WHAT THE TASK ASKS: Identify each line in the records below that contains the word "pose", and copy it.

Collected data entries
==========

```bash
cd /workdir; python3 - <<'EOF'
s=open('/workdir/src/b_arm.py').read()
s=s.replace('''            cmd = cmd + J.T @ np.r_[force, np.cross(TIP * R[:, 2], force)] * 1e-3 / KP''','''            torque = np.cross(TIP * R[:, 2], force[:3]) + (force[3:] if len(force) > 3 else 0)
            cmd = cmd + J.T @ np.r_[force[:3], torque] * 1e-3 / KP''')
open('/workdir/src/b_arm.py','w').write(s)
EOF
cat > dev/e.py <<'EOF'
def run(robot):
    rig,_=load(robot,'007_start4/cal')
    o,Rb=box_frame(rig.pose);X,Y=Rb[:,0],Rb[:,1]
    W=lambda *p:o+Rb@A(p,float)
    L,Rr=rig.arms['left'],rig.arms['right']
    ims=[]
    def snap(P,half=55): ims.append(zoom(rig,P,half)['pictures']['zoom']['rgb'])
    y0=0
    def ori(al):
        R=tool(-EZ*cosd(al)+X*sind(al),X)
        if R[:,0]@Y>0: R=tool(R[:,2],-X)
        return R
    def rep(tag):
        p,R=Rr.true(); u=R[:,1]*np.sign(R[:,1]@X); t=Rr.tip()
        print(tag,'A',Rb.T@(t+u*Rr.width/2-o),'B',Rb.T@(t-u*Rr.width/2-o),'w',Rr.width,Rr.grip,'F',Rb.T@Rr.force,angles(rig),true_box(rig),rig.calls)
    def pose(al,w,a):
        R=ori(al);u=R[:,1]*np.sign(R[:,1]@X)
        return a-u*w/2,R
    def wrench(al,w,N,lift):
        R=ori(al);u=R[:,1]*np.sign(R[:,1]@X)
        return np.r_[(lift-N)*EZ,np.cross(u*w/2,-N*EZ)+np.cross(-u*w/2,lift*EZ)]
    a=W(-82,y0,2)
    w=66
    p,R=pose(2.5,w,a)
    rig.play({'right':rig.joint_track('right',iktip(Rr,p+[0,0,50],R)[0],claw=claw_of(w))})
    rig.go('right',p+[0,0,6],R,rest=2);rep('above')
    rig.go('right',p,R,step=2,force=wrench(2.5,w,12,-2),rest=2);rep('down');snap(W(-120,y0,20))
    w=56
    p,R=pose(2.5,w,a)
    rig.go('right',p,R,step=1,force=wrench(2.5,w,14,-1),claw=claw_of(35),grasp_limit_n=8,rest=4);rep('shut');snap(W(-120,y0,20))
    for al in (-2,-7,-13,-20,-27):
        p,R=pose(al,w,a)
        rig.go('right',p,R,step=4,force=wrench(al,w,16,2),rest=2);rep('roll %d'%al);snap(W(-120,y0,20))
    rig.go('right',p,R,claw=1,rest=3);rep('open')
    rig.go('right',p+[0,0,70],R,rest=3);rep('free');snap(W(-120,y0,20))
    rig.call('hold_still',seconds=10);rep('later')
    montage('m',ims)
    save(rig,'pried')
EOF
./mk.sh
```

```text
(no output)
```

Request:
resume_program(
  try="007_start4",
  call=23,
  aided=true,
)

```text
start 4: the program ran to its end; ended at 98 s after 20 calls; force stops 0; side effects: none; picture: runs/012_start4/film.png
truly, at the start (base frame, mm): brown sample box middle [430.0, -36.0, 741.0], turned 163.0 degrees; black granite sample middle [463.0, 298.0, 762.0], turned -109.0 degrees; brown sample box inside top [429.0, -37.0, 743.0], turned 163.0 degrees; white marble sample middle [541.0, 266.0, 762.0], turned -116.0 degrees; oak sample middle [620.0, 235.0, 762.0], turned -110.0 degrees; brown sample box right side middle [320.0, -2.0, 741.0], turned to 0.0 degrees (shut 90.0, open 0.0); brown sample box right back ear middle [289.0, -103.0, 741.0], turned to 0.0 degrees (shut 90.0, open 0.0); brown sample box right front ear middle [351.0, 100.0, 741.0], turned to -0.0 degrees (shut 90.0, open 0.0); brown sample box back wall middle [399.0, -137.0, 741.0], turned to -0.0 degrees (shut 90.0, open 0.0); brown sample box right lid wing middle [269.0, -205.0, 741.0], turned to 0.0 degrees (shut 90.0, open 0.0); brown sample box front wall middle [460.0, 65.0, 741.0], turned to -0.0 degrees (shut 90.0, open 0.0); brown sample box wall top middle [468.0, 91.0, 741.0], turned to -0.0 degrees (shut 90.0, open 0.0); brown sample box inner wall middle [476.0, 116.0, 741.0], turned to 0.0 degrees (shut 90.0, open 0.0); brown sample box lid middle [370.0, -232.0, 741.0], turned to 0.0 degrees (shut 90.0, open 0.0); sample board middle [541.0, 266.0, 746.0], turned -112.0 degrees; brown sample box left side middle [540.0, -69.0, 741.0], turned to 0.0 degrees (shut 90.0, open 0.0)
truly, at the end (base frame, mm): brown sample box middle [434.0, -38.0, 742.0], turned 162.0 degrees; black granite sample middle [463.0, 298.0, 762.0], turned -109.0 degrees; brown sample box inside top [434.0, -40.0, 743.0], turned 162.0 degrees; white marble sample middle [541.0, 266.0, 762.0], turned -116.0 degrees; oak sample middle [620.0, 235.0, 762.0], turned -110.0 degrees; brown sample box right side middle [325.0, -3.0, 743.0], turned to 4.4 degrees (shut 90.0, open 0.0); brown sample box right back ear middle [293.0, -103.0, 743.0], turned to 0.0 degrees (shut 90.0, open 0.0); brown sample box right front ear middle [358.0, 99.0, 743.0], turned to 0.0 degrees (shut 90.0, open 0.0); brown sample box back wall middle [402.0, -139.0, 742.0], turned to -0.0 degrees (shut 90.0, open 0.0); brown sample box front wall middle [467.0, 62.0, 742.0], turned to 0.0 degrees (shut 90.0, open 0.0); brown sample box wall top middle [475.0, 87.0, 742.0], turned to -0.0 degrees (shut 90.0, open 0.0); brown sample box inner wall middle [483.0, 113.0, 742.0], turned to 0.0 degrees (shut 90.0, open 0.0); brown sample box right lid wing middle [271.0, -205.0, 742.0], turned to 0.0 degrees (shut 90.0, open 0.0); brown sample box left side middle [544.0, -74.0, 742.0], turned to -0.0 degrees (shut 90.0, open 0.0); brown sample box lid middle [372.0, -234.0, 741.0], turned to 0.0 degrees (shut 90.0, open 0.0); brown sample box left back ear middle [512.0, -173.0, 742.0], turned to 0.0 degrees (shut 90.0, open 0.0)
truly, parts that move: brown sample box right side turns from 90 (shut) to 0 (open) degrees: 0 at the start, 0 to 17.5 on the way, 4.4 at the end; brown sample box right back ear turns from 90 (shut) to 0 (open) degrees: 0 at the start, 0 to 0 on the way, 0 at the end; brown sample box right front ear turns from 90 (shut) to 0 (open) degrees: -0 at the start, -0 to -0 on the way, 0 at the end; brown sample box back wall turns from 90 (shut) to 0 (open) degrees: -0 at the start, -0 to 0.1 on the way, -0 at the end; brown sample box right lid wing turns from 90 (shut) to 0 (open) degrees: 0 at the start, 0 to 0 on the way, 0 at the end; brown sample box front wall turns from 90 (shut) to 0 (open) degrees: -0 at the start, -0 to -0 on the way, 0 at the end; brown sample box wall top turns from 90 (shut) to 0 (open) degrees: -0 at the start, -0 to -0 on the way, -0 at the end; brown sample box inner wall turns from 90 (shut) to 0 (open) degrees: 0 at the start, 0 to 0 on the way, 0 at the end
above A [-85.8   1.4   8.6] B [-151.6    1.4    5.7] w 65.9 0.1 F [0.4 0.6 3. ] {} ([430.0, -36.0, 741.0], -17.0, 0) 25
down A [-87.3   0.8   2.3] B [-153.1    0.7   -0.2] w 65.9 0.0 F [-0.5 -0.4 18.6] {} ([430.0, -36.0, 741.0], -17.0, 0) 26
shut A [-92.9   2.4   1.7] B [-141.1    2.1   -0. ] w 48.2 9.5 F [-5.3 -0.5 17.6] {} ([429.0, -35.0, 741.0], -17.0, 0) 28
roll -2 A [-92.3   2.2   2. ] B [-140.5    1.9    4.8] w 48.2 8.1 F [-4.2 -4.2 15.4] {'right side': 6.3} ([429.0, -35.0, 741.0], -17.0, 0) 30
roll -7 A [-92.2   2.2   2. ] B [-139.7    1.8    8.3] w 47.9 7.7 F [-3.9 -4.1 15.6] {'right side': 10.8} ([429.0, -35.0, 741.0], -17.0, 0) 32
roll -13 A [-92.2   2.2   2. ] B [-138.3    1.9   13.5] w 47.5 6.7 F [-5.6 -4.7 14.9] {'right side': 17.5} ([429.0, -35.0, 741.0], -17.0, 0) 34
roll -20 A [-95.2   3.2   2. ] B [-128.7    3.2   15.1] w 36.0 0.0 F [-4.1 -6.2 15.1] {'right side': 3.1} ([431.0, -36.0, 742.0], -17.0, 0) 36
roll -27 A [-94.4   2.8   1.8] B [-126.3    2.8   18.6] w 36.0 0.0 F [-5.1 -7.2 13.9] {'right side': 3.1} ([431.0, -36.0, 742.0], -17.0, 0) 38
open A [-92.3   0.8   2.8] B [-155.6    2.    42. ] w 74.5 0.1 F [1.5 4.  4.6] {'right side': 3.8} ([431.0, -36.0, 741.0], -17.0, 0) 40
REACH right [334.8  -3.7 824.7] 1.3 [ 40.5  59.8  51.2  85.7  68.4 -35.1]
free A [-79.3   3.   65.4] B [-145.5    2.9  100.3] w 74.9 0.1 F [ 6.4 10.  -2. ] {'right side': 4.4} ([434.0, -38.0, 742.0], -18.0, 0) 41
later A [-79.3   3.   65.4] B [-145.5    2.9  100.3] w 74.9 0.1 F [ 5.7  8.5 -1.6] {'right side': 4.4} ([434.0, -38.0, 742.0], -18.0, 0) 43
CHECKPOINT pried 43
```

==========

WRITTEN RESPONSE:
    o,Rb=box_frame(rig.pose);X,Y=Rb[:,0],Rb[:,1]
    def pose(al,w,a):
    p,R=pose(2.5,w,a)
    p,R=pose(2.5,w,a)
        p,R=pose(al,w,a)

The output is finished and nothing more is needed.